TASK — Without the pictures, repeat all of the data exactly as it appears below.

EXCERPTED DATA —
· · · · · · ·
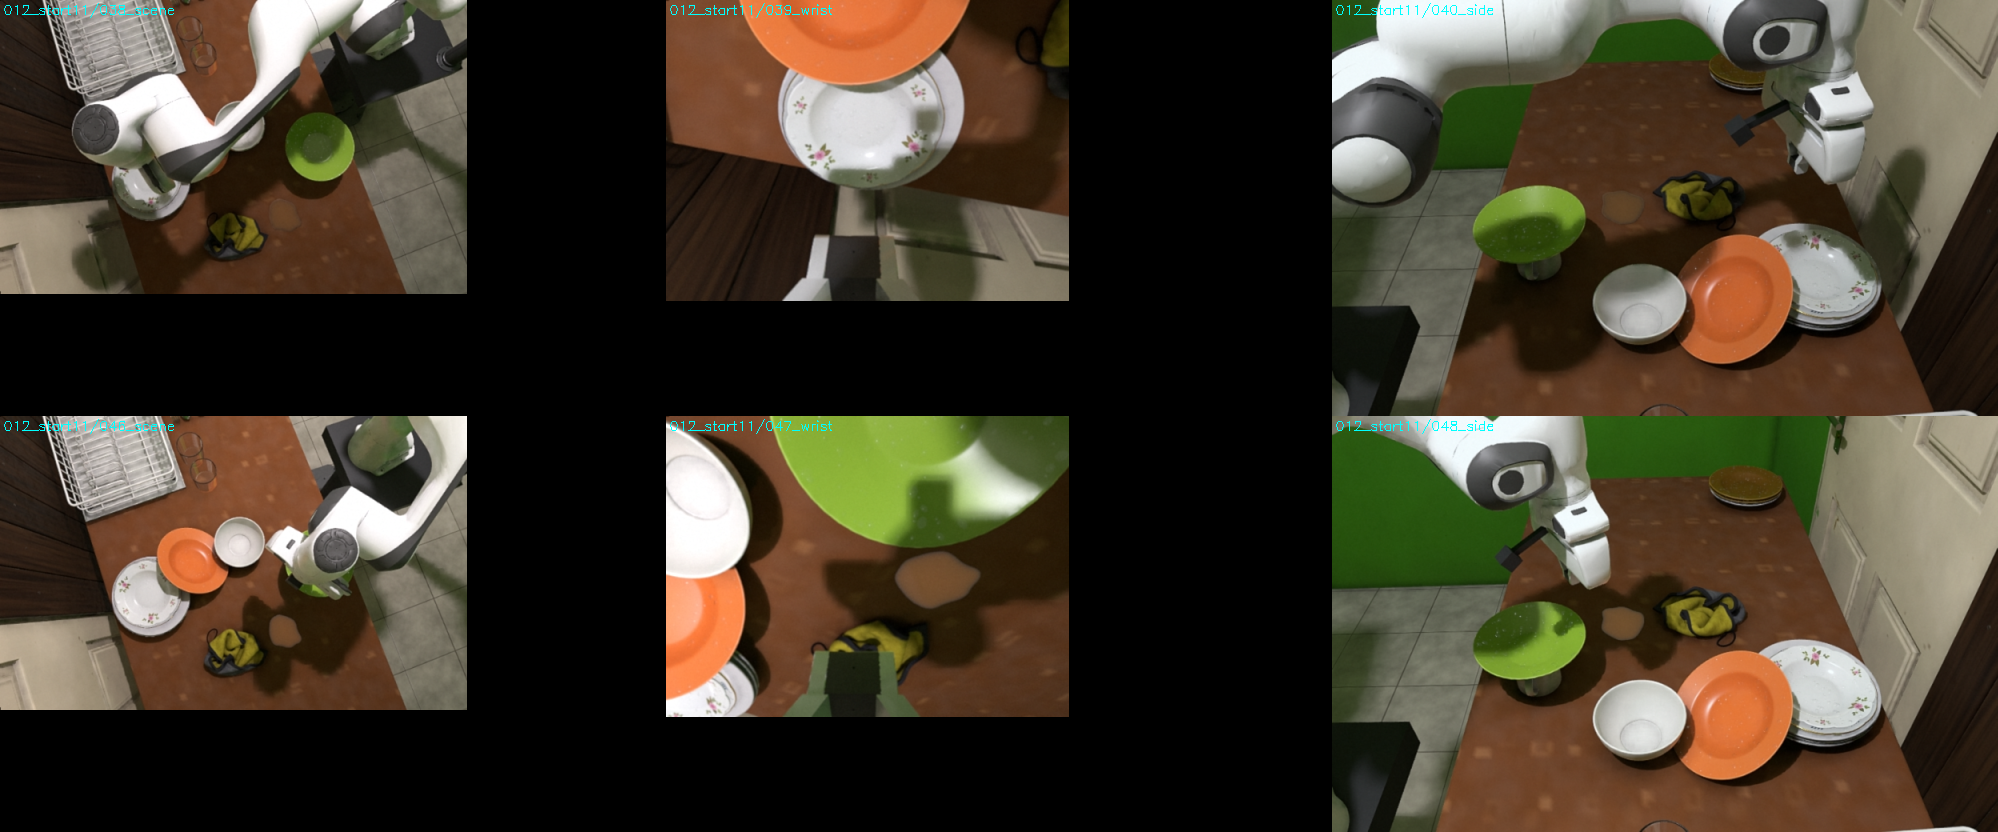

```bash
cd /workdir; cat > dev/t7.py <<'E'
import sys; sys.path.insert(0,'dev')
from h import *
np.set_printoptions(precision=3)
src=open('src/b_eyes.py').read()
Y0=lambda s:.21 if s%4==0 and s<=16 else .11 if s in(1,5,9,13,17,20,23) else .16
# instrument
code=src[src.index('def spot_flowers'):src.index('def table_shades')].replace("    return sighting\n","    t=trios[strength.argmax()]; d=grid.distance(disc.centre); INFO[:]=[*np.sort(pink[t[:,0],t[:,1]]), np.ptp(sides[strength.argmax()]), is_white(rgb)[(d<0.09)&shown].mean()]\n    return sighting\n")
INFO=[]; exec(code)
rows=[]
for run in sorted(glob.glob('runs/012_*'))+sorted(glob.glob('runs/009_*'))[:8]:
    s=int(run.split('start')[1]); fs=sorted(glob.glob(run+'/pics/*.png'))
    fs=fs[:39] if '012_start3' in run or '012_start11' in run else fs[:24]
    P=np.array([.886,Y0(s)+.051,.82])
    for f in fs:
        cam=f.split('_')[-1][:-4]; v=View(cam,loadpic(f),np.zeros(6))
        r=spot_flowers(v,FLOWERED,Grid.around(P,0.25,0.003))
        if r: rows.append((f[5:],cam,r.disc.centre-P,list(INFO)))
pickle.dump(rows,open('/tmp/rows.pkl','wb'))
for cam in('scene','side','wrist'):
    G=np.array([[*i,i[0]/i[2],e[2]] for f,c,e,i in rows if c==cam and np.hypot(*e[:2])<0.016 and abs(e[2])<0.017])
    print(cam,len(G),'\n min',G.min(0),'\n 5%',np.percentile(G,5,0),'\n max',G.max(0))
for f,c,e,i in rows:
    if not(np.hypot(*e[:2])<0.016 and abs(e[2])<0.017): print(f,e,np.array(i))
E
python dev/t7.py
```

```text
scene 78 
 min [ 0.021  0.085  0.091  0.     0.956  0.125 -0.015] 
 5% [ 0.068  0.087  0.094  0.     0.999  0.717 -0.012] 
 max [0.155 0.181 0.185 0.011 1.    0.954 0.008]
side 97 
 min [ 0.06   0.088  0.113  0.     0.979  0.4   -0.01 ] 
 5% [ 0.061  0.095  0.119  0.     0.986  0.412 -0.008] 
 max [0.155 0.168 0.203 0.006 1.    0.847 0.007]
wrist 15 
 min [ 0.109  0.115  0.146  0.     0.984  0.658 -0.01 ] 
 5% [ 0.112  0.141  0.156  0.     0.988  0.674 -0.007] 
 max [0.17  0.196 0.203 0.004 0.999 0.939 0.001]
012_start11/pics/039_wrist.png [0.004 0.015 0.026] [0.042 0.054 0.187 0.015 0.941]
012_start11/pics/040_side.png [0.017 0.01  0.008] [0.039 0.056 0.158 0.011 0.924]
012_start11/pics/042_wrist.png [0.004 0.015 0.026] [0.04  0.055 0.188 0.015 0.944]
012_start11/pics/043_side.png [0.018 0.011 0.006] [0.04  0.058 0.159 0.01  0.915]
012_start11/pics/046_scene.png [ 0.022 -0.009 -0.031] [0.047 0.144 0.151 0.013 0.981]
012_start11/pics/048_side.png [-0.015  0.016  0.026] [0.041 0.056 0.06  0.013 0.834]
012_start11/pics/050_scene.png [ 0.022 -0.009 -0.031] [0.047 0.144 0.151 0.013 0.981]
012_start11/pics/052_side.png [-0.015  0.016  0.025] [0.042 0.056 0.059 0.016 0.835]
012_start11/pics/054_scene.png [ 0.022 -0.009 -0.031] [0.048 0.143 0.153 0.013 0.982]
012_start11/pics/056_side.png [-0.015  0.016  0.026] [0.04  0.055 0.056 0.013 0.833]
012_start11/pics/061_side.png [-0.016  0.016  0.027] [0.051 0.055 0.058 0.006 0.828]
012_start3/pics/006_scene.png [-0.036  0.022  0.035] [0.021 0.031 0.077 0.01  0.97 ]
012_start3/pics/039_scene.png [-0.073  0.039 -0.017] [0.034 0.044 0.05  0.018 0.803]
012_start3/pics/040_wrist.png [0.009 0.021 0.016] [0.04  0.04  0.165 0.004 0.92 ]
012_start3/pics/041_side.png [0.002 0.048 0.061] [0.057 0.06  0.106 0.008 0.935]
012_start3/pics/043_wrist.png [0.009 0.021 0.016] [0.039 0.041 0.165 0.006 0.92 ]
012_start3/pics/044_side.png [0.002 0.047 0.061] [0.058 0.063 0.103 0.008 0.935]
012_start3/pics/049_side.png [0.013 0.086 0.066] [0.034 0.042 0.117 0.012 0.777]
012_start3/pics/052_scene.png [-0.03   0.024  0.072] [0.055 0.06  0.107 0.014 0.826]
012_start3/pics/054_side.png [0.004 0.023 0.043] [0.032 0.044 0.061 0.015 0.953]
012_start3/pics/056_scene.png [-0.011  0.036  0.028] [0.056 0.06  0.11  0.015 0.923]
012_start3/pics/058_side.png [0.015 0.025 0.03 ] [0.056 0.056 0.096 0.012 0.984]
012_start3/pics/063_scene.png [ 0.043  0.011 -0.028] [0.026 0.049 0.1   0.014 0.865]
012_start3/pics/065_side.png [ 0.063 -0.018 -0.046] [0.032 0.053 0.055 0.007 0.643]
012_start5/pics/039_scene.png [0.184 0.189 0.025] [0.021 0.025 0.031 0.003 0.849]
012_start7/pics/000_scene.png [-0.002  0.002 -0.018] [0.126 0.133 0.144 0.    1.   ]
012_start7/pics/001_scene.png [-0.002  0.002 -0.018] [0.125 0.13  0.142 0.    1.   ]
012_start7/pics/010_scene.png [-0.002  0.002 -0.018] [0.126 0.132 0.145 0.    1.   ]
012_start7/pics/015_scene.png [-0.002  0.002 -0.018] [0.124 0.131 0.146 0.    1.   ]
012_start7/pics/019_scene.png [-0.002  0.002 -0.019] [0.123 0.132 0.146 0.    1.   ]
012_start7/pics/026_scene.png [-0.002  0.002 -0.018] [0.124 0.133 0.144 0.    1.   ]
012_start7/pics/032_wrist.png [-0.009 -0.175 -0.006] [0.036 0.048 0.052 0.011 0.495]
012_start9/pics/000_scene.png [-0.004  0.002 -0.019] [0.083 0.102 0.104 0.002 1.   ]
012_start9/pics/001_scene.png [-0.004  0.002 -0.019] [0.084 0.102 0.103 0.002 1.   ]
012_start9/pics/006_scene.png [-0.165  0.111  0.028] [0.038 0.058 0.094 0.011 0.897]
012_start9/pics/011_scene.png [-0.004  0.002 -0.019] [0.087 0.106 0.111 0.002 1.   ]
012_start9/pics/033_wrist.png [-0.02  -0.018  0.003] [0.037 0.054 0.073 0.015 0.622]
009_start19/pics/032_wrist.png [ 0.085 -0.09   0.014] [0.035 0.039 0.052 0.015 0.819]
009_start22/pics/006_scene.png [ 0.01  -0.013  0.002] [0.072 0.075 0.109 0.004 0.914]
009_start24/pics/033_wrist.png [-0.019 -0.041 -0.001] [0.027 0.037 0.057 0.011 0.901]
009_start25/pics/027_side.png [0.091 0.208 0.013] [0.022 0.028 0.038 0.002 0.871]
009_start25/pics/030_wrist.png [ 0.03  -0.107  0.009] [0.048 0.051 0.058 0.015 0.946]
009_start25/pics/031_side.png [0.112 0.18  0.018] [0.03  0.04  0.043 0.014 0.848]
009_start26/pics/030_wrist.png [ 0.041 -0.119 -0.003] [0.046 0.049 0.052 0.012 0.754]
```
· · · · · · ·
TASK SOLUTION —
```bash
cd /workdir; cat > dev/t7.py <<'E'
import sys; sys.path.insert(0,'dev')
from h import *
np.set_printoptions(precision=3)
src=open('src/b_eyes.py').read()
Y0=lambda s:.21 if s%4==0 and s<=16 else .11 if s in(1,5,9,13,17,20,23) else .16
# instrument
code=src[src.index('def spot_flowers'):src.index('def table_shades')].replace("    return sighting\n","    t=trios[strength.argmax()]; d=grid.distance(disc.centre); INFO[:]=[*np.sort(pink[t[:,0],t[:,1]]), np.ptp(sides[strength.argmax()]), is_white(rgb)[(d<0.09)&shown].mean()]\n    return sighting\n")
INFO=[]; exec(code)
rows=[]
for run in sorted(glob.glob('runs/012_*'))+sorted(glob.glob('runs/009_*'))[:8]:
    s=int(run.split('start')[1]); fs=sorted(glob.glob(run+'/pics/*.png'))
    fs=fs[:39] if '012_start3' in run or '012_start11' in run else fs[:24]
    P=np.array([.886,Y0(s)+.051,.82])
    for f in fs:
        cam=f.split('_')[-1][:-4]; v=View(cam,loadpic(f),np.zeros(6))
        r=spot_flowers(v,FLOWERED,Grid.around(P,0.25,0.003))
        if r: rows.append((f[5:],cam,r.disc.centre-P,list(INFO)))
pickle.dump(rows,open('/tmp/rows.pkl','wb'))
for cam in('scene','side','wrist'):
    G=np.array([[*i,i[0]/i[2],e[2]] for f,c,e,i in rows if c==cam and np.hypot(*e[:2])<0.016 and abs(e[2])<0.017])
    print(cam,len(G),'\n min',G.min(0),'\n 5%',np.percentile(G,5,0),'\n max',G.max(0))
for f,c,e,i in rows:
    if not(np.hypot(*e[:2])<0.016 and abs(e[2])<0.017): print(f,e,np.array(i))
E
python dev/t7.py
```

```text
scene 78 
 min [ 0.021  0.085  0.091  0.     0.956  0.125 -0.015] 
 5% [ 0.068  0.087  0.094  0.     0.999  0.717 -0.012] 
 max [0.155 0.181 0.185 0.011 1.    0.954 0.008]
side 97 
 min [ 0.06   0.088  0.113  0.     0.979  0.4   -0.01 ] 
 5% [ 0.061  0.095  0.119  0.     0.986  0.412 -0.008] 
 max [0.155 0.168 0.203 0.006 1.    0.847 0.007]
wrist 15 
 min [ 0.109  0.115  0.146  0.     0.984  0.658 -0.01 ] 
 5% [ 0.112  0.141  0.156  0.     0.988  0.674 -0.007] 
 max [0.17  0.196 0.203 0.004 0.999 0.939 0.001]
012_start11/pics/039_wrist.png [0.004 0.015 0.026] [0.042 0.054 0.187 0.015 0.941]
012_start11/pics/040_side.png [0.017 0.01  0.008] [0.039 0.056 0.158 0.011 0.924]
012_start11/pics/042_wrist.png [0.004 0.015 0.026] [0.04  0.055 0.188 0.015 0.944]
012_start11/pics/043_side.png [0.018 0.011 0.006] [0.04  0.058 0.159 0.01  0.915]
012_start11/pics/046_scene.png [ 0.022 -0.009 -0.031] [0.047 0.144 0.151 0.013 0.981]
012_start11/pics/048_side.png [-0.015  0.016  0.026] [0.041 0.056 0.06  0.013 0.834]
012_start11/pics/050_scene.png [ 0.022 -0.009 -0.031] [0.047 0.144 0.151 0.013 0.981]
012_start11/pics/052_side.png [-0.015  0.016  0.025] [0.042 0.056 0.059 0.016 0.835]
012_start11/pics/054_scene.png [ 0.022 -0.009 -0.031] [0.048 0.143 0.153 0.013 0.982]
012_start11/pics/056_side.png [-0.015  0.016  0.026] [0.04  0.055 0.056 0.013 0.833]
012_start11/pics/061_side.png [-0.016  0.016  0.027] [0.051 0.055 0.058 0.006 0.828]
012_start3/pics/006_scene.png [-0.036  0.022  0.035] [0.021 0.031 0.077 0.01  0.97 ]
012_start3/pics/039_scene.png [-0.073  0.039 -0.017] [0.034 0.044 0.05  0.018 0.803]
012_start3/pics/040_wrist.png [0.009 0.021 0.016] [0.04  0.04  0.165 0.004 0.92 ]
012_start3/pics/041_side.png [0.002 0.048 0.061] [0.057 0.06  0.106 0.008 0.935]
012_start3/pics/043_wrist.png [0.009 0.021 0.016] [0.039 0.041 0.165 0.006 0.92 ]
012_start3/pics/044_side.png [0.002 0.047 0.061] [0.058 0.063 0.103 0.008 0.935]
012_start3/pics/049_side.png [0.013 0.086 0.066] [0.034 0.042 0.117 0.012 0.777]
012_start3/pics/052_scene.png [-0.03   0.024  0.072] [0.055 0.06  0.107 0.014 0.826]
012_start3/pics/054_side.png [0.004 0.023 0.043] [0.032 0.044 0.061 0.015 0.953]
012_start3/pics/056_scene.png [-0.011  0.036  0.028] [0.056 0.06  0.11  0.015 0.923]
012_start3/pics/058_side.png [0.015 0.025 0.03 ] [0.056 0.056 0.096 0.012 0.984]
012_start3/pics/063_scene.png [ 0.043  0.011 -0.028] [0.026 0.049 0.1   0.014 0.865]
012_start3/pics/065_side.png [ 0.063 -0.018 -0.046] [0.032 0.053 0.055 0.007 0.643]
012_start5/pics/039_scene.png [0.184 0.189 0.025] [0.021 0.025 0.031 0.003 0.849]
012_start7/pics/000_scene.png [-0.002  0.002 -0.018] [0.126 0.133 0.144 0.    1.   ]
012_start7/pics/001_scene.png [-0.002  0.002 -0.018] [0.125 0.13  0.142 0.    1.   ]
012_start7/pics/010_scene.png [-0.002  0.002 -0.018] [0.126 0.132 0.145 0.    1.   ]
012_start7/pics/015_scene.png [-0.002  0.002 -0.018] [0.124 0.131 0.146 0.    1.   ]
012_start7/pics/019_scene.png [-0.002  0.002 -0.019] [0.123 0.132 0.146 0.    1.   ]
012_start7/pics/026_scene.png [-0.002  0.002 -0.018] [0.124 0.133 0.144 0.    1.   ]
012_start7/pics/032_wrist.png [-0.009 -0.175 -0.006] [0.036 0.048 0.052 0.011 0.495]
012_start9/pics/000_scene.png [-0.004  0.002 -0.019] [0.083 0.102 0.104 0.002 1.   ]
012_start9/pics/001_scene.png [-0.004  0.002 -0.019] [0.084 0.102 0.103 0.002 1.   ]
012_start9/pics/006_scene.png [-0.165  0.111  0.028] [0.038 0.058 0.094 0.011 0.897]
012_start9/pics/011_scene.png [-0.004  0.002 -0.019] [0.087 0.106 0.111 0.002 1.   ]
012_start9/pics/033_wrist.png [-0.02  -0.018  0.003] [0.037 0.054 0.073 0.015 0.622]
009_start19/pics/032_wrist.png [ 0.085 -0.09   0.014] [0.035 0.039 0.052 0.015 0.819]
009_start22/pics/006_scene.png [ 0.01  -0.013  0.002] [0.072 0.075 0.109 0.004 0.914]
009_start24/pics/033_wrist.png [-0.019 -0.041 -0.001] [0.027 0.037 0.057 0.011 0.901]
009_start25/pics/027_side.png [0.091 0.208 0.013] [0.022 0.028 0.038 0.002 0.871]
009_start25/pics/030_wrist.png [ 0.03  -0.107  0.009] [0.048 0.051 0.058 0.015 0.946]
009_start25/pics/031_side.png [0.112 0.18  0.018] [0.03  0.04  0.043 0.014 0.848]
009_start26/pics/030_wrist.png [ 0.041 -0.119 -0.003] [0.046 0.049 0.052 0.012 0.754]
```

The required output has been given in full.